Violence in Egypt after Muslim Brotherhood marches
posted at 4:01 pm on October 4, 2013 by Ed Morrissey
The timing on this story is notable because McClatchy has an interesting analysis about how Egypt had settled into its new military autocracy after a year of turbulent democracy. The news from Egypt today doesn’t necessarily negate that, but it shows that the Muslim Brotherhood hasn’t gone away quietly, either. On the day normally reserved for commemorating the Egyptian military’s performance in the 1973 war against Israel, the banned political party took to the streets in protest, with violent consequences:
After weeks of relative calm, clashes erupted between supporters of ousted President Mohammed Morsy and Egyptian Security forces in several areas in Cairo, Nile State TV reported.
The violence came during a pro-Morsy march in Cairo. Since Morsy’s ouster and detention in July, his supporters have taken to the streets most Fridays.
Also Friday, pro-Morsy and anti-Morsy protesters clashed in two other Egyptian cities, state media reported.
Compared with violence in August that claimed hundreds of lives, the latest clashes appeared minor. Still, Nile TV reported that at least nine people sustained injuries.
One protester was killed, Reuters reports, after the military fired live rounds at a protest in Cairo. However, they weren’t the only ones attacking the Brotherhood:
An Egyptian army vehicle fired live rounds in the direction of Muslim Brotherhood supporters who had been pushed away from Cairo’s Tahrir Square by security forces, a Reuters witness said. Medical sources said one Brotherhood supporter had died from a gunshot wound in clashes in the center of the capital.
Onlookers threw rocks at the pro-Mursi protesters, who hurled them back.
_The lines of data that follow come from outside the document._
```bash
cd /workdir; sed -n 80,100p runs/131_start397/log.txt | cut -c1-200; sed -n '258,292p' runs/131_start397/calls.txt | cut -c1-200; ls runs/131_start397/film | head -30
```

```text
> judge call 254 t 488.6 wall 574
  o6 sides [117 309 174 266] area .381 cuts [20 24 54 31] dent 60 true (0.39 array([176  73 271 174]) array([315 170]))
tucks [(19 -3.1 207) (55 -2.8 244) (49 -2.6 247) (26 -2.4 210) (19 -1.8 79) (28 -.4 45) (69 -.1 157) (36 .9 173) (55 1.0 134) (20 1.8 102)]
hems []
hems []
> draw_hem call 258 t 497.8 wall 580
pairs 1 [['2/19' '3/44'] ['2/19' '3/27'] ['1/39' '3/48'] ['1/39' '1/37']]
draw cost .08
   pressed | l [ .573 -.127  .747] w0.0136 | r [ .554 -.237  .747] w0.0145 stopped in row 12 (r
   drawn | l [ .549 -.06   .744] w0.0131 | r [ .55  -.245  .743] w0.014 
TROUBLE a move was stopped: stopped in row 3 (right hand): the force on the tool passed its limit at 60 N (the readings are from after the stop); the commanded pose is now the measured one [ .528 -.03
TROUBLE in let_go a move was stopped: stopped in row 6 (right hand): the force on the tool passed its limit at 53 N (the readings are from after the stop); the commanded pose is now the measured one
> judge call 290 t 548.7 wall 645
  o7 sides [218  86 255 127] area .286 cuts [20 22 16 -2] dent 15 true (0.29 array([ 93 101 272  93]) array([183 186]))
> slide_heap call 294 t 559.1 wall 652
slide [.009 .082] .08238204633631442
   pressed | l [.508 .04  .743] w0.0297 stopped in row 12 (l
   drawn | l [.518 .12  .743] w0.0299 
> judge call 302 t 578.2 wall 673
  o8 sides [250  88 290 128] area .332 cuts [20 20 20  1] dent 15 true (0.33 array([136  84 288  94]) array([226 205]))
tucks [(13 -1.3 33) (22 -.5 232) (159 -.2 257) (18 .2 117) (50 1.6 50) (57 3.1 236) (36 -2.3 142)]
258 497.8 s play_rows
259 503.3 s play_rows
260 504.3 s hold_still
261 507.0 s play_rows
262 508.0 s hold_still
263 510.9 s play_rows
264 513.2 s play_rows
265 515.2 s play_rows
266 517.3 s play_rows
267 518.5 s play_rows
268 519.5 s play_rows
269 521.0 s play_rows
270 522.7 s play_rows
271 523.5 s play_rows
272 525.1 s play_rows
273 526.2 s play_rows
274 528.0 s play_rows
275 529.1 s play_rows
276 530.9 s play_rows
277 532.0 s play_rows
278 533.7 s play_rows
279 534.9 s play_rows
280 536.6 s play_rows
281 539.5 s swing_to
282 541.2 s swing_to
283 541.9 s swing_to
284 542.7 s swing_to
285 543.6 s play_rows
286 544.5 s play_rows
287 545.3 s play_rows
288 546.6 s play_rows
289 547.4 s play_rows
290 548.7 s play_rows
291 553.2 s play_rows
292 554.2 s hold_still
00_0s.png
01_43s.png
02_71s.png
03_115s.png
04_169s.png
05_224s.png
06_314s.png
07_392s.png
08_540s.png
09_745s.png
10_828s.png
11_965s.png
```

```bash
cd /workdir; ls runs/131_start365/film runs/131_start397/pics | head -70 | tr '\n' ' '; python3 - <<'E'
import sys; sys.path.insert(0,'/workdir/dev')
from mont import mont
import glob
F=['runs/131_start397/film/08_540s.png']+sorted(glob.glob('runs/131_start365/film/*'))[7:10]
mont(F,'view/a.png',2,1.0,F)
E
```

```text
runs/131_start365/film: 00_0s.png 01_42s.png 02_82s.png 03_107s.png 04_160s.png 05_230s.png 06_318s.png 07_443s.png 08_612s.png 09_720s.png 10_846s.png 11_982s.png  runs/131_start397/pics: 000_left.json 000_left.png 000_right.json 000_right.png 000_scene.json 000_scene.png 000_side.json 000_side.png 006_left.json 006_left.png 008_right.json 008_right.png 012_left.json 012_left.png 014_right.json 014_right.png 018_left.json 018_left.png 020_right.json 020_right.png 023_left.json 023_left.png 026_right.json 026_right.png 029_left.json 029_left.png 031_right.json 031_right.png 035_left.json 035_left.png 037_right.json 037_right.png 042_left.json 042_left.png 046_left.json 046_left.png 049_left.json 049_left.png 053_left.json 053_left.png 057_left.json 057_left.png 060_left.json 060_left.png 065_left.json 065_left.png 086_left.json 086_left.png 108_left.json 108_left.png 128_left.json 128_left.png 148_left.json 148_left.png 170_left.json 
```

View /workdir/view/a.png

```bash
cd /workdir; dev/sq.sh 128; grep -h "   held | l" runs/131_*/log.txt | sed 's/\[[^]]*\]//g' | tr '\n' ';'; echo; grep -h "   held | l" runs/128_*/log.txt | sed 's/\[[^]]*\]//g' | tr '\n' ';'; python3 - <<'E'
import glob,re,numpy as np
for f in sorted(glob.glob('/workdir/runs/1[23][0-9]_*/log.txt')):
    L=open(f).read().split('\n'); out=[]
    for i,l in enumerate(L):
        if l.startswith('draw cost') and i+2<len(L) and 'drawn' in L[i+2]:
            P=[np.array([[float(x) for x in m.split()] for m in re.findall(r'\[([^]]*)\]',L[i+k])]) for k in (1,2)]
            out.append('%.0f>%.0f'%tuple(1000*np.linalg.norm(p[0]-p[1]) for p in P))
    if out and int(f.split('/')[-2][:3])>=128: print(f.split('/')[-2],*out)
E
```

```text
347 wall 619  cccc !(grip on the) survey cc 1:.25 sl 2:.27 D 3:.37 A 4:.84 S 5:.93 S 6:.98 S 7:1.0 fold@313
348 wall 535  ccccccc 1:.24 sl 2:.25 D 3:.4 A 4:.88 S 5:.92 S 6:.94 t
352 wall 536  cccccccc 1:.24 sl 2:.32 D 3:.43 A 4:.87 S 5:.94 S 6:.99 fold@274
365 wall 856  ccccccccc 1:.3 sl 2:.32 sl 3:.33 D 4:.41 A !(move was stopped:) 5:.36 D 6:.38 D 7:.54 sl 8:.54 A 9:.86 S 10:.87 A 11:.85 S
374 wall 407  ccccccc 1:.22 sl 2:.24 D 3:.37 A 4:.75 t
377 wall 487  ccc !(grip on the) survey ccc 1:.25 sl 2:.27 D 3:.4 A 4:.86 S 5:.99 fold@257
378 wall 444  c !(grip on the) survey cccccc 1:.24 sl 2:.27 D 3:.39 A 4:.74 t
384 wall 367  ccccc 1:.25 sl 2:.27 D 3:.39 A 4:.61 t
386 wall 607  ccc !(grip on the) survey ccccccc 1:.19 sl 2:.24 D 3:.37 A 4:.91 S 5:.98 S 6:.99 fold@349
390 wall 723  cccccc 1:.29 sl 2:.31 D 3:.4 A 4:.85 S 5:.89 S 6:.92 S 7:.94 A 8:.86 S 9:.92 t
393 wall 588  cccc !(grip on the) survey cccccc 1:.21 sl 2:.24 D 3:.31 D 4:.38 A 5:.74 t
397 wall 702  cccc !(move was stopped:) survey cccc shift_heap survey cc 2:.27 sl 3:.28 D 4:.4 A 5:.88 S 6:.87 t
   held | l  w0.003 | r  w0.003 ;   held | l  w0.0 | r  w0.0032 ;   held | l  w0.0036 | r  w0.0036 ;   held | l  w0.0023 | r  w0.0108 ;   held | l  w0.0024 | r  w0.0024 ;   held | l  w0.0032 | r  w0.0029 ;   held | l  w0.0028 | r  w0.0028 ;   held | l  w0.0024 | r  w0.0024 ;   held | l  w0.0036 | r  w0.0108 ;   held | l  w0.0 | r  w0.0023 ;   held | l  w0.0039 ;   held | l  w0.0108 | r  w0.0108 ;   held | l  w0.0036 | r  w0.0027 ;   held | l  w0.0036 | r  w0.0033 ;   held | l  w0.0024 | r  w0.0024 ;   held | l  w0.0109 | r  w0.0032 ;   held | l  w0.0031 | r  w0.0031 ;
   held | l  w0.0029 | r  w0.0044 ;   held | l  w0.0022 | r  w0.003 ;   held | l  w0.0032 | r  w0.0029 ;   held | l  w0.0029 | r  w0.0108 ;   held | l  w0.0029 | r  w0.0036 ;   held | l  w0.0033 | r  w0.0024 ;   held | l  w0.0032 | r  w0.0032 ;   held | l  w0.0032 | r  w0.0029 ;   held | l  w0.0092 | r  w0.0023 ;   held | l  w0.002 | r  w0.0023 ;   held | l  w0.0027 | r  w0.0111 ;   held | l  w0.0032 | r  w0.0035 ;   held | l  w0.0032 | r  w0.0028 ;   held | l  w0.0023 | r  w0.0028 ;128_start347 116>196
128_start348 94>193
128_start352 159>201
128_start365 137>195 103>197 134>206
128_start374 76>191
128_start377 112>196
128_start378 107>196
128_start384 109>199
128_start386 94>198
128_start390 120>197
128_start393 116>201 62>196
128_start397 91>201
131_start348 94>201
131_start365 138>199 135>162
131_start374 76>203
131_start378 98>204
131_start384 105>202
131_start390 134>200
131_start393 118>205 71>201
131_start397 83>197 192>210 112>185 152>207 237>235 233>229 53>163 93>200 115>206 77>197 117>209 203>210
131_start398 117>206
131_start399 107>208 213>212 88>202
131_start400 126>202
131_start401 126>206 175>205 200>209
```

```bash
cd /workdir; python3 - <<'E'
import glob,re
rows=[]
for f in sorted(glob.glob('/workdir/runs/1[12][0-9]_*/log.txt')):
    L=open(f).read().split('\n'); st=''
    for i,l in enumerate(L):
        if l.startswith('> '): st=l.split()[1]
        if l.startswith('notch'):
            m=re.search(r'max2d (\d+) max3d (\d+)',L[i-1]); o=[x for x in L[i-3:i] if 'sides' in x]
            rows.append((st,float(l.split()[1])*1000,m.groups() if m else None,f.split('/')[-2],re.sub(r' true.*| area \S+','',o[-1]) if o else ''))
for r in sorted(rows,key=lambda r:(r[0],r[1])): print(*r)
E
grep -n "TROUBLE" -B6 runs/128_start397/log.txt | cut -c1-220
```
Riot police had earlier fired tear gas to push back the march.
Thousands of protesters headed toward the site of a Brotherhood protest camp in northeast Cairo which was crushed by security forces in August.
Members of the Brotherhood, which has been banned by court order, tried to reach the presidential palace but were turned back by police.
After three months of coup-installed autocracy, the Muslim Brotherhood seems as impotent as ever. (They also chose a very odd day to stage this demonstration.) This brings us back to McClatchy, where Nancy Youssef writes that Egyptians seem to prefer this mode of government over the incompetent and provocative leadership of what had been the most respected opposition force in the nation during the Mubarak era. At the very least, the form of government is not their main concern at all:
The mass protests that once drew international attention are now a distant memory. Indeed, the military enjoys unprecedented popularity since the 2011 uprising that was supposed to end its grip on the country. Residents say they’ve lost interest in protests; they did not lead to change or solve their immediate problems. …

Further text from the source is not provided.